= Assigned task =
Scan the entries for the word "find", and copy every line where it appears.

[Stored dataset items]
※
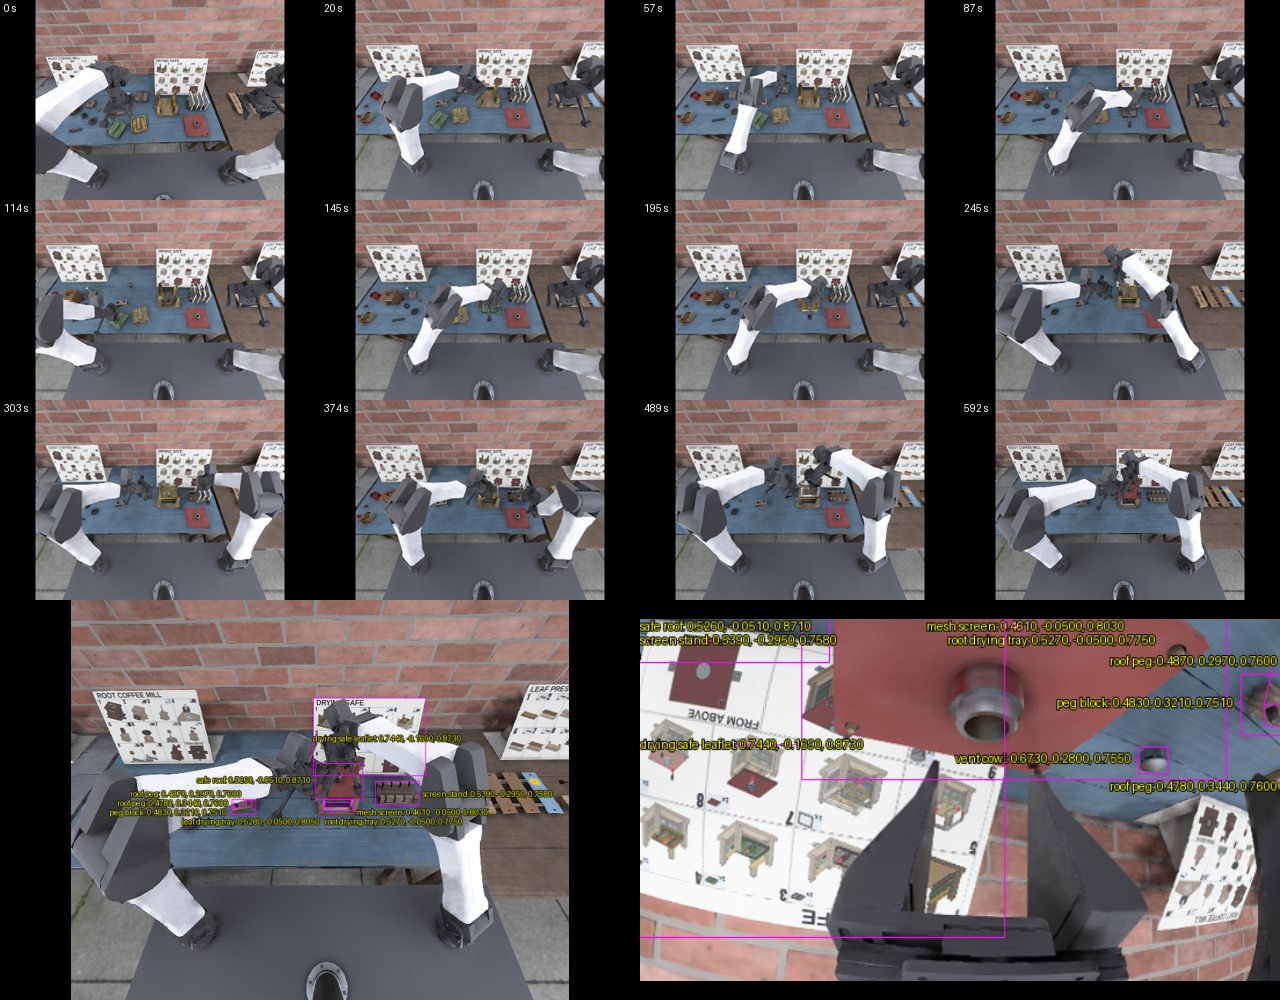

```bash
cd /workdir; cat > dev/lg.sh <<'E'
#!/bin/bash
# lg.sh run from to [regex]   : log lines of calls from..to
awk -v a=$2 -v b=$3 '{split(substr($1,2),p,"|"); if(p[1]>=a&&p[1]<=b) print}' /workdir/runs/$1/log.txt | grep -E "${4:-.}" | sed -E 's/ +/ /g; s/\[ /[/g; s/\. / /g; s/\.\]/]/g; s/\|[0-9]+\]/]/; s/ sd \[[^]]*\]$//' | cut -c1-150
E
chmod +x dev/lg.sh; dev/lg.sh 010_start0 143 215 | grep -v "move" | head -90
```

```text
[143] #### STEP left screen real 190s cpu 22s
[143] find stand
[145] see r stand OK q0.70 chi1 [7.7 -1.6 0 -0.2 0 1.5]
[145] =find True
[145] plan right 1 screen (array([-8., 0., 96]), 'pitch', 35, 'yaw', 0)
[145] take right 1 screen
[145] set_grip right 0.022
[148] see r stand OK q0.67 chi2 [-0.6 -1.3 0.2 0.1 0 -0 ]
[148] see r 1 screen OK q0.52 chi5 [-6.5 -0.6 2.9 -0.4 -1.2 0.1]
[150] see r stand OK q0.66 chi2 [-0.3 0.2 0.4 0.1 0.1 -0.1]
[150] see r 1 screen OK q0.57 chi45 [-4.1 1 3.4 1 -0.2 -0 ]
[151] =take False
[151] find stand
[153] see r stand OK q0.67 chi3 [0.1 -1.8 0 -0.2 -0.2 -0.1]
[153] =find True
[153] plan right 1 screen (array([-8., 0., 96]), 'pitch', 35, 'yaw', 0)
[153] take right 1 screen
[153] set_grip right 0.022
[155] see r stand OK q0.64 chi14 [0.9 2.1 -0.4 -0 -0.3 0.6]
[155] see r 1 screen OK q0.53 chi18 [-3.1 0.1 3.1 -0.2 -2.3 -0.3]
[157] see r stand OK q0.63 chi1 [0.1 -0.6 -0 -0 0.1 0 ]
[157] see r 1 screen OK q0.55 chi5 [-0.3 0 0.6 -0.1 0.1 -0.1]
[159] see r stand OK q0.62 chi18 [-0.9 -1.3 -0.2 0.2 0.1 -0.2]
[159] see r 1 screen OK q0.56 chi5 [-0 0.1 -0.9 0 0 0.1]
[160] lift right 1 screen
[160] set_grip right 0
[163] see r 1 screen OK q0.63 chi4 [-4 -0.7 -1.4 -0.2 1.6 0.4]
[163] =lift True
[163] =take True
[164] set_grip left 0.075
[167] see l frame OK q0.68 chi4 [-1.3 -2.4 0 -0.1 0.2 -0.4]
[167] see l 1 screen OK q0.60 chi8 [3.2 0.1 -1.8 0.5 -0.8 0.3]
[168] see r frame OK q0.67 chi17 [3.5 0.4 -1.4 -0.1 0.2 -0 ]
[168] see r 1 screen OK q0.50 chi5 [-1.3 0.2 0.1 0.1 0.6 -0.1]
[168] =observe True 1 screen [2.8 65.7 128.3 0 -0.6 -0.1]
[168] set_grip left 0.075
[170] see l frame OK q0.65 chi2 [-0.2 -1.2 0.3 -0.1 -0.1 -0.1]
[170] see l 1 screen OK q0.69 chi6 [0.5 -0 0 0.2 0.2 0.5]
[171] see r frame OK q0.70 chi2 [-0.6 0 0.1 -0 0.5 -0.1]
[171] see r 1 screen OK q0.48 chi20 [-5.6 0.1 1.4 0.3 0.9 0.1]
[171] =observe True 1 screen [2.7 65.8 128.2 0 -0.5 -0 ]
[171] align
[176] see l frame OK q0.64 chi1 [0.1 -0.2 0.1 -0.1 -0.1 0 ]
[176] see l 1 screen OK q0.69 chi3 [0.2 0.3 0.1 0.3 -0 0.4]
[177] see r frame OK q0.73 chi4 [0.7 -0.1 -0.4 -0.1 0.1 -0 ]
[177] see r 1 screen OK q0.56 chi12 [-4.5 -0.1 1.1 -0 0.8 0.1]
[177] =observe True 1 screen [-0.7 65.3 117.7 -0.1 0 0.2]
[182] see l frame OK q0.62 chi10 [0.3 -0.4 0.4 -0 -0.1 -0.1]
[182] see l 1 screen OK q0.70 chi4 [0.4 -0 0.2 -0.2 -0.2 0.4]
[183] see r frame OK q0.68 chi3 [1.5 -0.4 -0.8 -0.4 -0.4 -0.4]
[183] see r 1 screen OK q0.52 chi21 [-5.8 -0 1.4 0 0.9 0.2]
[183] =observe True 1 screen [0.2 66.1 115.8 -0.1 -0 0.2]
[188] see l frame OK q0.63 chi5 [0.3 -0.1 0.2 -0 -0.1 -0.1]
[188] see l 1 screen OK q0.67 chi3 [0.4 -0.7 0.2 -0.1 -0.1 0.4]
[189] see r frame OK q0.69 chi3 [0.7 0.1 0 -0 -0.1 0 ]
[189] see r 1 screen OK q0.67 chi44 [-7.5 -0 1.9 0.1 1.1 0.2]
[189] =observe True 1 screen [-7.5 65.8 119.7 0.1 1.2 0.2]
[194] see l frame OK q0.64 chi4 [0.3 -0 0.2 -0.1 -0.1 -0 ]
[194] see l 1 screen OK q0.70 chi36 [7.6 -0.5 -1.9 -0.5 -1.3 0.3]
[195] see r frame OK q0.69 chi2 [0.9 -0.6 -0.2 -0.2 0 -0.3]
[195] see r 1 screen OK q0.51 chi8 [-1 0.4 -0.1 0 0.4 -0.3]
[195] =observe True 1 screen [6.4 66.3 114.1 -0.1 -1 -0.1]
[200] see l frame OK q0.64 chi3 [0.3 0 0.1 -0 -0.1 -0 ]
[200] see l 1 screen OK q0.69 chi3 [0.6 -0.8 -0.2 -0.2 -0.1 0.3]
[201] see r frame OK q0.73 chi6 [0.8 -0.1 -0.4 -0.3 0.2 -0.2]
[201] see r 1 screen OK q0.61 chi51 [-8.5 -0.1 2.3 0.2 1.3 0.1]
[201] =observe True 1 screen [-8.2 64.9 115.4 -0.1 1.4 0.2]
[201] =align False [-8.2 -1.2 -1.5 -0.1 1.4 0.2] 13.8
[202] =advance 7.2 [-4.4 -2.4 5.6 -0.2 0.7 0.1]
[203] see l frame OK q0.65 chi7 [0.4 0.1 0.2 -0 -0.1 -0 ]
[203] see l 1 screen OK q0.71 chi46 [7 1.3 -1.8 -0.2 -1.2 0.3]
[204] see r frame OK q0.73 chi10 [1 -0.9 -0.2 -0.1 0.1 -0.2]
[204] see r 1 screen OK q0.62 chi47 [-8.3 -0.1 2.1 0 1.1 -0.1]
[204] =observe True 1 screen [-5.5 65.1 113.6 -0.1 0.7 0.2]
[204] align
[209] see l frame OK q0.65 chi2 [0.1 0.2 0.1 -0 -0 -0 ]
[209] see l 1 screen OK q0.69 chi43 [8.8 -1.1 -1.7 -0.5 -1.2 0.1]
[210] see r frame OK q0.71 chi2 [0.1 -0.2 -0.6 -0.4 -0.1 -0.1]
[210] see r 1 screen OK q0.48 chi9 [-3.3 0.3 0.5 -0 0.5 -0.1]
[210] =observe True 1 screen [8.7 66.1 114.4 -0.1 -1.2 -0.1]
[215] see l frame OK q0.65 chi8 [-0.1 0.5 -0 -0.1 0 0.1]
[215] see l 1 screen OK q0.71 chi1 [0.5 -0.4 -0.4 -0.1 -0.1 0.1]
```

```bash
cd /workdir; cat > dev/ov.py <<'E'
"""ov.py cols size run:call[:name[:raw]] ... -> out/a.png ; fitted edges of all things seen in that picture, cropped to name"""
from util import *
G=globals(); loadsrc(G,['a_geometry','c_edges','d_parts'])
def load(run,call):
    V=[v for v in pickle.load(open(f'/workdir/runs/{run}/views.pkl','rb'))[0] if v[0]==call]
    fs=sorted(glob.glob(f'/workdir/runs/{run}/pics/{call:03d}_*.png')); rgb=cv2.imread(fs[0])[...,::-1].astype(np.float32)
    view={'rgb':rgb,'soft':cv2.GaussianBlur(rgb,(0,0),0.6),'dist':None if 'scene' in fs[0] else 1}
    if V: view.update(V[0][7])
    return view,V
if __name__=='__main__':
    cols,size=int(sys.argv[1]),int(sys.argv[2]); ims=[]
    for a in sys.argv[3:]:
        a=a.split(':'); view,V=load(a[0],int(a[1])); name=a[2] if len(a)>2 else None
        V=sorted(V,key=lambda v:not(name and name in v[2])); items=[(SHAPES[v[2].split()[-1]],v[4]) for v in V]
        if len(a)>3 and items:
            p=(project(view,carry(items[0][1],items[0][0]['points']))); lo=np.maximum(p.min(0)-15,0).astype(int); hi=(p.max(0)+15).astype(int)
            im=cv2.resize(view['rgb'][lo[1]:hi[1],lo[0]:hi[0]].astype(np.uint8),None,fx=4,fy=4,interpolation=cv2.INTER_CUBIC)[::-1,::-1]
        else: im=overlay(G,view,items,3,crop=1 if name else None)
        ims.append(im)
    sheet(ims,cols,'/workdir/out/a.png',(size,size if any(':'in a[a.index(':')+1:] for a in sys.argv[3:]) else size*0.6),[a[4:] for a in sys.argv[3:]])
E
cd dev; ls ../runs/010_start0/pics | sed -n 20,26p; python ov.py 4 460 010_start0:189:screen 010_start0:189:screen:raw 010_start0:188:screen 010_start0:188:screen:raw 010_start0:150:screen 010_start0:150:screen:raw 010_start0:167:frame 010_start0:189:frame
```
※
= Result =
[143] find stand
[145] =find True
[151] find stand
[153] =find True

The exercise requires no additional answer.